Many years later, I do see it differently. My desire today is to help people grow in their perspective about how to be themselves. That growth occurs using the tools they acquire in our work.

As a result, couples learn to grow closer in their marriage and relationships. Individuals gain a new approach, helping them manage stress and improve their relationships. Through growth, you can achieve the ability to manage the intense emotions of being an adult in today’s world.

So, I guess Dr. Andrew Berner was right. It’s about growth, not change, although I think I can make the case that all that growth leads to positive change in people’s lives.

How’d I get so stuck?

Developmental Shifts refer to the natural changes we all experience as we progress through life stages.

Some examples of Developmental Shifts include getting married, having children, breaking up, retiring, entering middle age, or reaching later life. Some of these shifts are smooth, but it can be tough when we go through one, and difficulties descend on us.

Stress, anxiety, illness, and intense anger can show up with overwhelming intensity. I walk with people during these challenging times.

I have more than a passing familiarity with Developmental Shifts in my life. Those experiences and the lessons I learned from them have aided my work with people facing personal transitions.

One thing that’s unique to me is that I spent 20 years in the business world before deciding to pursue something more in the second half of my life. My business experience (everything from a family business to a Fortune 500 Company) has often turned out to be useful for my clients. I know firsthand about the challenges and stressors of business and how they can overflow into our family and personal lives.

About Paul Gillane, LMFT

Some leaps are worth taking.

What’s a leap? It’s another word for jump, perhaps with more spring than a regular jump.

I spent 20 years in the business world. And then I went back to school to change my career direction. I definitely was leaping. It didn’t happen without reflection and planning, and it was quite the change in direction.

Now, I have been a therapist for some 20 years. It was the right move because it helped me connect to my better self.

If you are drawn to a change of direction, let’s talk. I’d love to share my experience with that process.

Here’s some professional information.

I earned my Bachelor’s Degree in Philosophy from UC Santa Barbara and my Master’s Degree in Psychology from Chapman University. Since 1999, I have been a Licensed Marriage and Family Therapist, providing mental health services and speaking about family therapy.

My professional development experiences include working with individuals and families in life transition, substance and alcohol abuse (as a treatment provider in Drug Court, DUI Court, County of Orange Dual Diagnosis Program), and with college students in campus settings.

My private practice is in Mission Viejo, California, and I served as an adjunct faculty member at Fullerton College and Saddleback College. In addition, I have presented curriculum at Hoag Hospital and the National Alliance for Mental Illness.
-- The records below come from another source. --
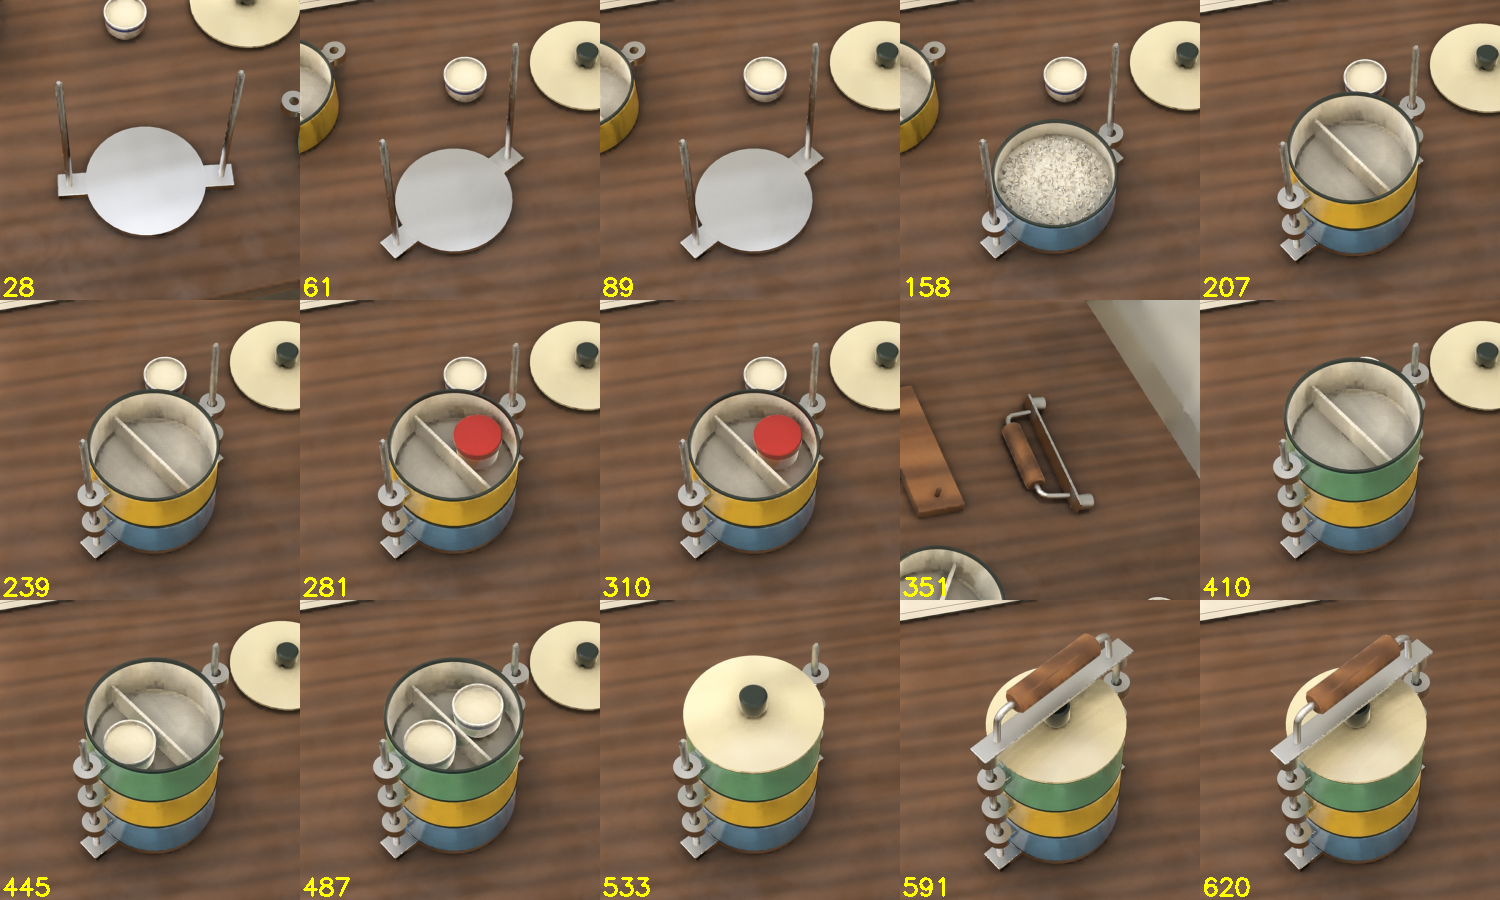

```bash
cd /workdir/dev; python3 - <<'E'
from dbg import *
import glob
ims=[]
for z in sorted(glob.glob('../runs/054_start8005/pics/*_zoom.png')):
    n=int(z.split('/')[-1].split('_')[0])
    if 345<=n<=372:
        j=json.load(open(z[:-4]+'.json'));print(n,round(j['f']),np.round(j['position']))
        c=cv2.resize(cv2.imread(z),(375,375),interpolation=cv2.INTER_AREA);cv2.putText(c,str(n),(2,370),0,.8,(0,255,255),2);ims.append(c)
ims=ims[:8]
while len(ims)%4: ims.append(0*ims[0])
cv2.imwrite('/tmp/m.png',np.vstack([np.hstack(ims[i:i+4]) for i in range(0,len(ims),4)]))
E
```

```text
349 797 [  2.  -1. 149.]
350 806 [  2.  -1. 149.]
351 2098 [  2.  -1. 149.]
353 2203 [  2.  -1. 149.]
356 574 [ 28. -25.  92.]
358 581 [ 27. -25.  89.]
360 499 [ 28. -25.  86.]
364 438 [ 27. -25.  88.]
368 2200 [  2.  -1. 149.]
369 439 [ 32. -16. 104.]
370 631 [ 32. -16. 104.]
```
Other experiences include being a past Board Member of Families in Recovery, a free support group for non-using family members with addicted adult children based in Orange County, and a clinical member of the California Association of Marriage and Family Therapists.

Here are some fun things about me.

Sports have always been a fun part of my life. I played soccer and ran middle distances for THE Ohio State University (Go Bucks!). But my true lifetime love has been surfing and the ocean.

Surfing has been an integral part of my life. Then, a few years ago, I had a knee replacement, and my surfing ended. I couldn’t pop up to my feet, and if you can’t do that, you can’t surf. I was bummed.

I’ve been paddling stand-up for a while now, and this year, I plan to see if I can convert to SUP surfing. No popping up necessary since I’m already up! This is one of those Developmental Shifts in life that I was talking about. I could stay bummed and not surf, or I could try to change directions. I’ll let you know how it goes.